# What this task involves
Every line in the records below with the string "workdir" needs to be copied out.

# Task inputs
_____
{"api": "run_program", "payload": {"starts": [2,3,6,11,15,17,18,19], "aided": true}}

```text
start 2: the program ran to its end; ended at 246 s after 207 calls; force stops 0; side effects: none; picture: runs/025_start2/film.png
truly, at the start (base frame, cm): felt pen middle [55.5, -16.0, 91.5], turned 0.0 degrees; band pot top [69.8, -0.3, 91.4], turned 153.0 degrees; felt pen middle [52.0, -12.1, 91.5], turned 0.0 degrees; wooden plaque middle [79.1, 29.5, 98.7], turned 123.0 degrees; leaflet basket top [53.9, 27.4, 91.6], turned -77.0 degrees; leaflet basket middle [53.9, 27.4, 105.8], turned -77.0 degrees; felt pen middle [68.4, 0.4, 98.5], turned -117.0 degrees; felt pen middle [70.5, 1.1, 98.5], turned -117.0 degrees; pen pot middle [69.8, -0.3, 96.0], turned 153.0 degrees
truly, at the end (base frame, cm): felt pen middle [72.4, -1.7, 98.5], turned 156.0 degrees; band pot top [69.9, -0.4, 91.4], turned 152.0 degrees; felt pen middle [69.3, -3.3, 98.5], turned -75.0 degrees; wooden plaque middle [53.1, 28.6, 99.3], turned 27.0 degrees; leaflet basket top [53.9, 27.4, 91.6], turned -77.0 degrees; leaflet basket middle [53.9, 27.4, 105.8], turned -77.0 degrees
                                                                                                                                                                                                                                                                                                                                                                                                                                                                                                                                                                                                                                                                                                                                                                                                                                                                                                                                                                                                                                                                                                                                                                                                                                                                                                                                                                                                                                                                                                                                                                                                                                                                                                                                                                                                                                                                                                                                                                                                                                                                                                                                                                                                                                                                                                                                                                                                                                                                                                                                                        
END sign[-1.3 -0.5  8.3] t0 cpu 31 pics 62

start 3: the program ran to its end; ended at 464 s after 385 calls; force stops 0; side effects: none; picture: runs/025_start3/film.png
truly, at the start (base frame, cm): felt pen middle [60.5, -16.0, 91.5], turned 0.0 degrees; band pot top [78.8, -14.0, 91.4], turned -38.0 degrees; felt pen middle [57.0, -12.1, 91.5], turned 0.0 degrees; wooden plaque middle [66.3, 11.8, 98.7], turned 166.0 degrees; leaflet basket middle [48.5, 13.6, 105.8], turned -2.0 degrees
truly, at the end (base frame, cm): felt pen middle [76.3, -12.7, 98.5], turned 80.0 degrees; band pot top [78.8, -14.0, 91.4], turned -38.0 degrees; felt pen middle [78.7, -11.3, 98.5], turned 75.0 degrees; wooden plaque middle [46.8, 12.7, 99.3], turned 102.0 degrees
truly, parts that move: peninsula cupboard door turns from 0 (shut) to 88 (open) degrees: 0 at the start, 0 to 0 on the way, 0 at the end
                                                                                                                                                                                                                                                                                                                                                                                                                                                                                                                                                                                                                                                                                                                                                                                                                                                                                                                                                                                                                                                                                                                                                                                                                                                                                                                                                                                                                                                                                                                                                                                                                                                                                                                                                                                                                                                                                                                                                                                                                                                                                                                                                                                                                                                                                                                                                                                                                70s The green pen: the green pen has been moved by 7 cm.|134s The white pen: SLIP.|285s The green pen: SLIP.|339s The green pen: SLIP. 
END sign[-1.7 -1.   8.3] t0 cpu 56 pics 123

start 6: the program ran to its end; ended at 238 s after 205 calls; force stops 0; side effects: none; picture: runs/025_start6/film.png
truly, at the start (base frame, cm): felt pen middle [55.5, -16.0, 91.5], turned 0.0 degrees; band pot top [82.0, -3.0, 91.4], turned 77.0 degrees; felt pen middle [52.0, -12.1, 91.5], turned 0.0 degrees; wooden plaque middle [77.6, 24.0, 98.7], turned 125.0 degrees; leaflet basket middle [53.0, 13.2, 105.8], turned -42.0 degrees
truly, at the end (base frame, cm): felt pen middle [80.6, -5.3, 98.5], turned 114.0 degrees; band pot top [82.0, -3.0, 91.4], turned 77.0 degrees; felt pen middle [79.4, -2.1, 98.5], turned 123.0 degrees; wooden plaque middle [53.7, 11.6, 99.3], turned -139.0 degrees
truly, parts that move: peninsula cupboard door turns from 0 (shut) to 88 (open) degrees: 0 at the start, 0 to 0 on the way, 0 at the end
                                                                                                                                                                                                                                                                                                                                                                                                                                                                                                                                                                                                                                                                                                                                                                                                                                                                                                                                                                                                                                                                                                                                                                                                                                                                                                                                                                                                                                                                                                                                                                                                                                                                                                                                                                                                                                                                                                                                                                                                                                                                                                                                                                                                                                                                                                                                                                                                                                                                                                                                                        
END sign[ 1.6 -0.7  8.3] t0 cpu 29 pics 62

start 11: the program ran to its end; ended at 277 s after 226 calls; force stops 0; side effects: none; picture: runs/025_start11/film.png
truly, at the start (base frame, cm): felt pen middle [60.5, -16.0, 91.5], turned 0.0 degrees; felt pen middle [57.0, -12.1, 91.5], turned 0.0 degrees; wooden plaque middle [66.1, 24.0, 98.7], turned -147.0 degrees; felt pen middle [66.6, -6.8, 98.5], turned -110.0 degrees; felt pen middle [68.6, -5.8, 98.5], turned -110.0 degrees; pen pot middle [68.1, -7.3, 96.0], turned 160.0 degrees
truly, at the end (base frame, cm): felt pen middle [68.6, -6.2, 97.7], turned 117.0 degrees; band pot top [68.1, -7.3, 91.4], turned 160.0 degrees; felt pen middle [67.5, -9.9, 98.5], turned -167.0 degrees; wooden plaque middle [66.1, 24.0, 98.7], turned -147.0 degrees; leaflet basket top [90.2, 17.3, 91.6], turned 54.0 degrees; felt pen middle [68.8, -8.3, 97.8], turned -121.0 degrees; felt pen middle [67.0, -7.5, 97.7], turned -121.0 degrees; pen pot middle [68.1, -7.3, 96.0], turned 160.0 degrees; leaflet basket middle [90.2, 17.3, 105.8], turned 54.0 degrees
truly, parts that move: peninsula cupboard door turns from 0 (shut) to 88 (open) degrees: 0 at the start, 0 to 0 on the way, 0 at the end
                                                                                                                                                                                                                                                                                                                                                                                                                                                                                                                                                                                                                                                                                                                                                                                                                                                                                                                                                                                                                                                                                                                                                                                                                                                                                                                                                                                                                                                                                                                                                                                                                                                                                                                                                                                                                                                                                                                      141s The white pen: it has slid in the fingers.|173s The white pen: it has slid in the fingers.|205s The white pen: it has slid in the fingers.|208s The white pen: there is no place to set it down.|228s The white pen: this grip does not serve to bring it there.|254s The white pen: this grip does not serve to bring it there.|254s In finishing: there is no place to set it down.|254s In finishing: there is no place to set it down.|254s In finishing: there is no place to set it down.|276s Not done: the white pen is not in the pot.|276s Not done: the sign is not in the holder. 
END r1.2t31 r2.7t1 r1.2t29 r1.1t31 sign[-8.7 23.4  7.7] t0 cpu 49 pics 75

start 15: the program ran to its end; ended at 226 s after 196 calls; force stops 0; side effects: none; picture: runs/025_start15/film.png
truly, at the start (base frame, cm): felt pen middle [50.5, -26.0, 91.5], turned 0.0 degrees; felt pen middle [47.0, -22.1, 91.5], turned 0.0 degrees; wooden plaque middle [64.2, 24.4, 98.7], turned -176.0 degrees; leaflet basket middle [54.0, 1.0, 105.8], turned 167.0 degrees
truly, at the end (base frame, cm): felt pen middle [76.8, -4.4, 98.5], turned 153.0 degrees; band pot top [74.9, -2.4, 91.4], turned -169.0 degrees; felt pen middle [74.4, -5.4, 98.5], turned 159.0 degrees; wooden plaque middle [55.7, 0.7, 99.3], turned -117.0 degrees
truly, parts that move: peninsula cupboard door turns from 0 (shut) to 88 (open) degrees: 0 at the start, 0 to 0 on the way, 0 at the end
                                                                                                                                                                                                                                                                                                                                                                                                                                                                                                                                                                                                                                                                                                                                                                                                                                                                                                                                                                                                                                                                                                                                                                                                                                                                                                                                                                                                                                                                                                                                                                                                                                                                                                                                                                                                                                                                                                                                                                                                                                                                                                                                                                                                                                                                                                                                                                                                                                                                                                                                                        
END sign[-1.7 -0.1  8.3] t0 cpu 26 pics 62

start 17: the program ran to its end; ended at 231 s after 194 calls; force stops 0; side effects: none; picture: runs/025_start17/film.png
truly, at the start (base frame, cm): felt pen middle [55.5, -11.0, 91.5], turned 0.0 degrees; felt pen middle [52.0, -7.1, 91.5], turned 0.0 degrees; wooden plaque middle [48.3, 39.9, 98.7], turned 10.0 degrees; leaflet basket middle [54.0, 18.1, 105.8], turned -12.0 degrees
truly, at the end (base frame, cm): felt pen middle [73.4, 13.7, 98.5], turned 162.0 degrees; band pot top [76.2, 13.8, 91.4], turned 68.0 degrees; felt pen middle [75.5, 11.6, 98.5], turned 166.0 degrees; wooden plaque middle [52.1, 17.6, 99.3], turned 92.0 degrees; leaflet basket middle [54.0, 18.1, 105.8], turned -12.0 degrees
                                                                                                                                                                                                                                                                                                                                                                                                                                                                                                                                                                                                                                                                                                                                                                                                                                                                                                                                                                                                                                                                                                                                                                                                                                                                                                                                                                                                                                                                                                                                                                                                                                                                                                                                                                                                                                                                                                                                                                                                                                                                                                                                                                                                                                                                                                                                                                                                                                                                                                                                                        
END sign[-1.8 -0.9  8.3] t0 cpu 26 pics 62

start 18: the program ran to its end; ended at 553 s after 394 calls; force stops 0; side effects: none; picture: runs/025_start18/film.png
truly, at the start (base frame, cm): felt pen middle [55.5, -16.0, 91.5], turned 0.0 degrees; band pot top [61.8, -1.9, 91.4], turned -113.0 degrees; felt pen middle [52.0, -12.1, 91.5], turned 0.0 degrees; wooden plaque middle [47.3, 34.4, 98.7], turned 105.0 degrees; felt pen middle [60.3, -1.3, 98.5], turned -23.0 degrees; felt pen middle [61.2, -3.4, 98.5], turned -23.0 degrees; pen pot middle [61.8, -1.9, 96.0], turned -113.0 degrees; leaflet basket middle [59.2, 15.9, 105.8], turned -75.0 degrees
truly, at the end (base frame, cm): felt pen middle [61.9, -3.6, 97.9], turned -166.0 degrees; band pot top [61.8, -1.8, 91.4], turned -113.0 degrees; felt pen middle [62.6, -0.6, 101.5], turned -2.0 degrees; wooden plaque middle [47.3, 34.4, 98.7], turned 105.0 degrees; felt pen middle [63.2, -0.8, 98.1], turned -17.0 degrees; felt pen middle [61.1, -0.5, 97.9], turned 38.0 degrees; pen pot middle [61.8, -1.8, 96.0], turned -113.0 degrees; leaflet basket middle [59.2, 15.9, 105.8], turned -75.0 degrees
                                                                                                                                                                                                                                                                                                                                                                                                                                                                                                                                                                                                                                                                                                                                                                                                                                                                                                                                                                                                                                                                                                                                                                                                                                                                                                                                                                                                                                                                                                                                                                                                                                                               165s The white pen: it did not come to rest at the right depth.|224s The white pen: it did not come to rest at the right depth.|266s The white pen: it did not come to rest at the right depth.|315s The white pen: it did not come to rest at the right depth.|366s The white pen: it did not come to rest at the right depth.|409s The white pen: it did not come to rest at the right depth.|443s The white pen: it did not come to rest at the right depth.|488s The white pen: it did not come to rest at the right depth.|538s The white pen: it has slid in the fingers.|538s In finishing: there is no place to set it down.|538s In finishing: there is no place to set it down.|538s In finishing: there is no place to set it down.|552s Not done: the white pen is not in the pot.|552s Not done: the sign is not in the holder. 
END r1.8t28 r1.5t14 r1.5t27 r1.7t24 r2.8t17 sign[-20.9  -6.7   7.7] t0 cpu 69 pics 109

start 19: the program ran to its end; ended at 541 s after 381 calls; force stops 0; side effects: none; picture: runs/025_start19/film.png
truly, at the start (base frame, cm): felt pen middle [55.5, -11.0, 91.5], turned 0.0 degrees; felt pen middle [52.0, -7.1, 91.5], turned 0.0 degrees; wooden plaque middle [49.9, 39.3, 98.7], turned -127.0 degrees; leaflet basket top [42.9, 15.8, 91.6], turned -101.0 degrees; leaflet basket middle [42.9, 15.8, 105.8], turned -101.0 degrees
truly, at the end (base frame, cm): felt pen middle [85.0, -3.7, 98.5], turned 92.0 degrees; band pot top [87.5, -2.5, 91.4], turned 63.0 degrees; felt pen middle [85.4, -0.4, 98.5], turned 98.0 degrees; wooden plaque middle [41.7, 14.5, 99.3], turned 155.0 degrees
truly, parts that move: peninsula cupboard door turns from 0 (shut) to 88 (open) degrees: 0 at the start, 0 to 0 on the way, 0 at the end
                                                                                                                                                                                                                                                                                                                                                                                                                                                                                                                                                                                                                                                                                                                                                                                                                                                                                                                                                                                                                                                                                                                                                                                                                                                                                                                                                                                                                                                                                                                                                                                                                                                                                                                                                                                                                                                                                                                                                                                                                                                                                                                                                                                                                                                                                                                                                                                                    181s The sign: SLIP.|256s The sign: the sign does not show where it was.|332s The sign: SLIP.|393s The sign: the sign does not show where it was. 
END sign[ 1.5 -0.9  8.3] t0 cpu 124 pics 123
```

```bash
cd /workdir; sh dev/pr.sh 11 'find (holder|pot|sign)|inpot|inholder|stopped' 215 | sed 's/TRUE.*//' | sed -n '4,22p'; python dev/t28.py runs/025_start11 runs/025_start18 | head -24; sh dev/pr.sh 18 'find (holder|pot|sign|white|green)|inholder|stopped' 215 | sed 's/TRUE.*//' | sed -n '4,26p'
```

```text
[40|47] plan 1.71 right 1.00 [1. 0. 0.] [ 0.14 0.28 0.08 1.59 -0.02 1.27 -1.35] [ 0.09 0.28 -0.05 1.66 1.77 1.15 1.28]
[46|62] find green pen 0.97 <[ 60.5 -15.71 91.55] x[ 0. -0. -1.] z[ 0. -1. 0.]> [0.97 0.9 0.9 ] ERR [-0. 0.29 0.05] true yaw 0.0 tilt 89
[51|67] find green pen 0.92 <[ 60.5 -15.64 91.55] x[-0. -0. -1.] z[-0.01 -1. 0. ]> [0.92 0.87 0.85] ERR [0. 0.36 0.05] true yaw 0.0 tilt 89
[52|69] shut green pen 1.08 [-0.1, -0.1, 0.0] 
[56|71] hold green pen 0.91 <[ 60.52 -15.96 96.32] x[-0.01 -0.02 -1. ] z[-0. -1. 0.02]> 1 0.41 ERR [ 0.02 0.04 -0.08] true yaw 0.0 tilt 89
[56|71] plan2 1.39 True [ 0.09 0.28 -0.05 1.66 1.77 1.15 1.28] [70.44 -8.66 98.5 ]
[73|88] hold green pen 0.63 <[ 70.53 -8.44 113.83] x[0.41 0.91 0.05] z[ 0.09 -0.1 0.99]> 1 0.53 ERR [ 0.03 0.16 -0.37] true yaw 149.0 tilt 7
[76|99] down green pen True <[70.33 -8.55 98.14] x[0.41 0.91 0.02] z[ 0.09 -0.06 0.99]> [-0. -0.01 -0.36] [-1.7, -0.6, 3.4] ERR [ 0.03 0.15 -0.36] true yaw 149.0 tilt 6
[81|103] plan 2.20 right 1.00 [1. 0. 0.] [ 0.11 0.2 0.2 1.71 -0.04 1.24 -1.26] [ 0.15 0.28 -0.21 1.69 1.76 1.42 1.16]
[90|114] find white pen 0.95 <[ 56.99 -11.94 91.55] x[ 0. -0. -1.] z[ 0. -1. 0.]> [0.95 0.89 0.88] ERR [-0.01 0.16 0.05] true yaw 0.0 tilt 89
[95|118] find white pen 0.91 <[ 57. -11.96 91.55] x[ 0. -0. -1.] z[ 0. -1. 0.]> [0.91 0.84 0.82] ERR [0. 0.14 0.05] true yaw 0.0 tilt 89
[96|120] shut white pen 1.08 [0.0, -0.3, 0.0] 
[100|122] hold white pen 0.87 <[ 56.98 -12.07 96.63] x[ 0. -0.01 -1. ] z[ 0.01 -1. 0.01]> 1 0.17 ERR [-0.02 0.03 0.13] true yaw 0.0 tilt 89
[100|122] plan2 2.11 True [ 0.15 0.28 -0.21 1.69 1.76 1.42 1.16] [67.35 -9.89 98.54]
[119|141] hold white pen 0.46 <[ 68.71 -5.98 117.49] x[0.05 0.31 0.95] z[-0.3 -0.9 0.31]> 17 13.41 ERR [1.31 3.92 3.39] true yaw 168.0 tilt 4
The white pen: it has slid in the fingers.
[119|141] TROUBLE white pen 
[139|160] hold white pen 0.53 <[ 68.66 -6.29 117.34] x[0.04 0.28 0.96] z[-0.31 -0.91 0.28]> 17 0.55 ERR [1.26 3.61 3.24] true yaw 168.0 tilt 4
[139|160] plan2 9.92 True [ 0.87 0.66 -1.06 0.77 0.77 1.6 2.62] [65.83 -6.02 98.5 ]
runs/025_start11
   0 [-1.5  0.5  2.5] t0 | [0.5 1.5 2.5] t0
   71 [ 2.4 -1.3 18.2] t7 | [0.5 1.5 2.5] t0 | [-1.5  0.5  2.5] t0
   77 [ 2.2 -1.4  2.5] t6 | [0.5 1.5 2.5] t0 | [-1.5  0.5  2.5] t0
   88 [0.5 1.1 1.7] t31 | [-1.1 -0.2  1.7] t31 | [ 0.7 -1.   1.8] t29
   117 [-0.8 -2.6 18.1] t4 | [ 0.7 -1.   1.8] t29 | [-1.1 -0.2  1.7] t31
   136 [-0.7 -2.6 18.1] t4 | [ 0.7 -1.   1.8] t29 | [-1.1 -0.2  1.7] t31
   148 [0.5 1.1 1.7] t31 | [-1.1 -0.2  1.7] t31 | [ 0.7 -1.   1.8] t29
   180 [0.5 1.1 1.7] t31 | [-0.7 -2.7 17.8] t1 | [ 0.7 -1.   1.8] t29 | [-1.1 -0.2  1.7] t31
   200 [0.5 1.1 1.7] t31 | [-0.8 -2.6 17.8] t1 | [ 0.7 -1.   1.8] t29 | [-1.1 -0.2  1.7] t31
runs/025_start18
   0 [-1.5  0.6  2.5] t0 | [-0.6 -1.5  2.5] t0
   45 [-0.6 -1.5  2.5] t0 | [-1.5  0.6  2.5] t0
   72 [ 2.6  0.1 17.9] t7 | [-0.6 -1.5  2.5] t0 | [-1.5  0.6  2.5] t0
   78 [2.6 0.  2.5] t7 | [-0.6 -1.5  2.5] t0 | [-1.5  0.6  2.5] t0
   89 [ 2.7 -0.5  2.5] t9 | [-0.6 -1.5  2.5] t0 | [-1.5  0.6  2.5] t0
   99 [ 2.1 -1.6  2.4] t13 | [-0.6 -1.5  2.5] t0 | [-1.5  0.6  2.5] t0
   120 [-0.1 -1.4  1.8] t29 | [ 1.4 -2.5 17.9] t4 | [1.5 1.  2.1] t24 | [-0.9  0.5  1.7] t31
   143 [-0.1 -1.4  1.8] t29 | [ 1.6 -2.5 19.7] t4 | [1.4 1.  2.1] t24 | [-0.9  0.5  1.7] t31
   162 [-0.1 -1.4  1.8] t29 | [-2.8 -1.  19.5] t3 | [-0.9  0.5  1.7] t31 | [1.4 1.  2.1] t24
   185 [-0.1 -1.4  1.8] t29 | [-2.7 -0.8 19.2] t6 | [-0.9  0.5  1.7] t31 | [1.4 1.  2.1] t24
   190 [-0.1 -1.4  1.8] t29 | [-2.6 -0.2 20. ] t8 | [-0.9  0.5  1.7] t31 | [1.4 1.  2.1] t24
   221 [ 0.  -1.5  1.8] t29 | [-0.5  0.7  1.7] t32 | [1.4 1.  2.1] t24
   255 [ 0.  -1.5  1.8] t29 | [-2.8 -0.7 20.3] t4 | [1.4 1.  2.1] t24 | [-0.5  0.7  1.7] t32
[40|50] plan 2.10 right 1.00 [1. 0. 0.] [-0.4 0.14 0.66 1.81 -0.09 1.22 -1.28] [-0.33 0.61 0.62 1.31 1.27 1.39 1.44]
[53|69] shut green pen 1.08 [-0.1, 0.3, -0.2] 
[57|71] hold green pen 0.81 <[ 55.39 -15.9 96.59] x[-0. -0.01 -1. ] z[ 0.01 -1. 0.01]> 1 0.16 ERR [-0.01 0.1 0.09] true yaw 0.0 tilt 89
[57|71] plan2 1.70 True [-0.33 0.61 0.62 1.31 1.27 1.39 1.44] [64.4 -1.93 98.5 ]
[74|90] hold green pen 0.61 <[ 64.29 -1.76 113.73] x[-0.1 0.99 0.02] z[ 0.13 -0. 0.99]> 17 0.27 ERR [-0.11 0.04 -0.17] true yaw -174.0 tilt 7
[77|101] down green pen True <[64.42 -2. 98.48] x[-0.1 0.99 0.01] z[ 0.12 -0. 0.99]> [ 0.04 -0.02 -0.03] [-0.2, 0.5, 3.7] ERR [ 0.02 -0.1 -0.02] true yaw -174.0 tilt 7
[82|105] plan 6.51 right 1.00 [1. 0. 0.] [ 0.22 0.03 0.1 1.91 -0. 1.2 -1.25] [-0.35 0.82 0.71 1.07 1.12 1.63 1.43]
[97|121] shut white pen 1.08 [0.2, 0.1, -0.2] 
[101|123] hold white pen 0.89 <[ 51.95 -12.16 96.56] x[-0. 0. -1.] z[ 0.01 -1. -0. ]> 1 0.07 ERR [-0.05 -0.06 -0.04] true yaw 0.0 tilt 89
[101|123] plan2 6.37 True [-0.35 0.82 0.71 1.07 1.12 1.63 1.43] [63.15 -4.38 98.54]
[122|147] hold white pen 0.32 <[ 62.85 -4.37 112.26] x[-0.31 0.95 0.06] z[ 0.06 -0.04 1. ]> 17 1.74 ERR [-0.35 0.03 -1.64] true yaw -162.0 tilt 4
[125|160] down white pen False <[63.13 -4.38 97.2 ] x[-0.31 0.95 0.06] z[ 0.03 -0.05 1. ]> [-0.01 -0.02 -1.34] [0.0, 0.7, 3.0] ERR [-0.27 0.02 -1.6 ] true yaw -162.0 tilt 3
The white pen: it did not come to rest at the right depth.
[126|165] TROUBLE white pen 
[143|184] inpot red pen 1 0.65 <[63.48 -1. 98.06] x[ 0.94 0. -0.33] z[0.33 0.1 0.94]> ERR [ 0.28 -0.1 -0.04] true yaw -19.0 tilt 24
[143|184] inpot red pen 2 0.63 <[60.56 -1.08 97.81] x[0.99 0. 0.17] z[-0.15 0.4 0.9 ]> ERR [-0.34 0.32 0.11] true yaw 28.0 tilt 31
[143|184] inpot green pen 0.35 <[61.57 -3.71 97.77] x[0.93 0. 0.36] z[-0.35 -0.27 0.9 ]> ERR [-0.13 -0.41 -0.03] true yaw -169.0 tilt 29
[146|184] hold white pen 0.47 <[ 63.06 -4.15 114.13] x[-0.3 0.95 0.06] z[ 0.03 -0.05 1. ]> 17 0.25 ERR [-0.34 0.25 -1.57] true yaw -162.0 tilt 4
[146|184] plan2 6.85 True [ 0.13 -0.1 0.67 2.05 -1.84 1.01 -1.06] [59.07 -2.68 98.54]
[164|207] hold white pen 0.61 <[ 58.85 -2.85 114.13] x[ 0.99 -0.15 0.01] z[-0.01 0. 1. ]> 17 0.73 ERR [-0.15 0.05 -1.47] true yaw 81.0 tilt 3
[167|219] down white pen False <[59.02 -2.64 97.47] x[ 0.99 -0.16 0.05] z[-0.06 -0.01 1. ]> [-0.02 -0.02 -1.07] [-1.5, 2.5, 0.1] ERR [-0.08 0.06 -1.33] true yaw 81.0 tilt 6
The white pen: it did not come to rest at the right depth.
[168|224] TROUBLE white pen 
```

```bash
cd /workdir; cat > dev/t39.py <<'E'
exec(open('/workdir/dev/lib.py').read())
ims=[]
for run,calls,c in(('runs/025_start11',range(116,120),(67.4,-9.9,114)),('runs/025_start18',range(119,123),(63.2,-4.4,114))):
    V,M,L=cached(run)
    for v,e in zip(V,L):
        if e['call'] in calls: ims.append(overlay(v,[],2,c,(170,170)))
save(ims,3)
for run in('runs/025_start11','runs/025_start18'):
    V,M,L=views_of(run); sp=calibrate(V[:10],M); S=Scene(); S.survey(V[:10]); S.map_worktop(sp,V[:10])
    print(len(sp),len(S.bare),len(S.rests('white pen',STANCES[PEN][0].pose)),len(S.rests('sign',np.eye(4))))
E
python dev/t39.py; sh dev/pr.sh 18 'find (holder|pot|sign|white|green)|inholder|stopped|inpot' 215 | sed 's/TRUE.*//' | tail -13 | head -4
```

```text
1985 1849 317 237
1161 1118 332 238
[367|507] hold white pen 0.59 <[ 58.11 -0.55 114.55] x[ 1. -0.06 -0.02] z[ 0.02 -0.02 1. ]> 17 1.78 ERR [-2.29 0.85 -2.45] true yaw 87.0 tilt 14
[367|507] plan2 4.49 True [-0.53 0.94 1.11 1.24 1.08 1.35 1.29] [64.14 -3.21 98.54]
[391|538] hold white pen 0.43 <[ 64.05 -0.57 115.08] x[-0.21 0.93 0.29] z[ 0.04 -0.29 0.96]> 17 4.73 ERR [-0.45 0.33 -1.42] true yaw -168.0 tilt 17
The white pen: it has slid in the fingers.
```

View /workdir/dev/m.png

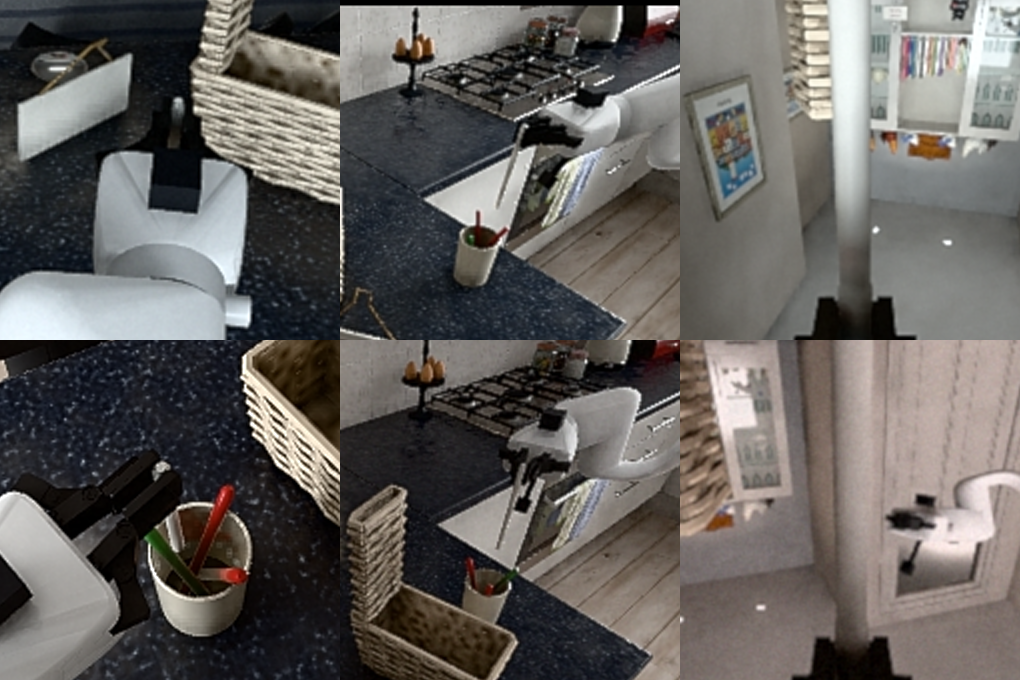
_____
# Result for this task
cd /workdir; sh dev/pr.sh 11 'find (holder|pot|sign)|inpot|inholder|stopped' 215 | sed 's/TRUE.*//' | sed -n '4,22p'; python dev/t28.py runs/025_start11 runs/025_start18 | head -24; sh dev/pr.sh 18 'find (holder|pot|sign|white|green)|inholder|stopped' 215 | sed 's/TRUE.*//' | sed -n '4,26p'
cd /workdir; cat > dev/t39.py <<'E'
exec(open('/workdir/dev/lib.py').read())
View /workdir/dev/m.png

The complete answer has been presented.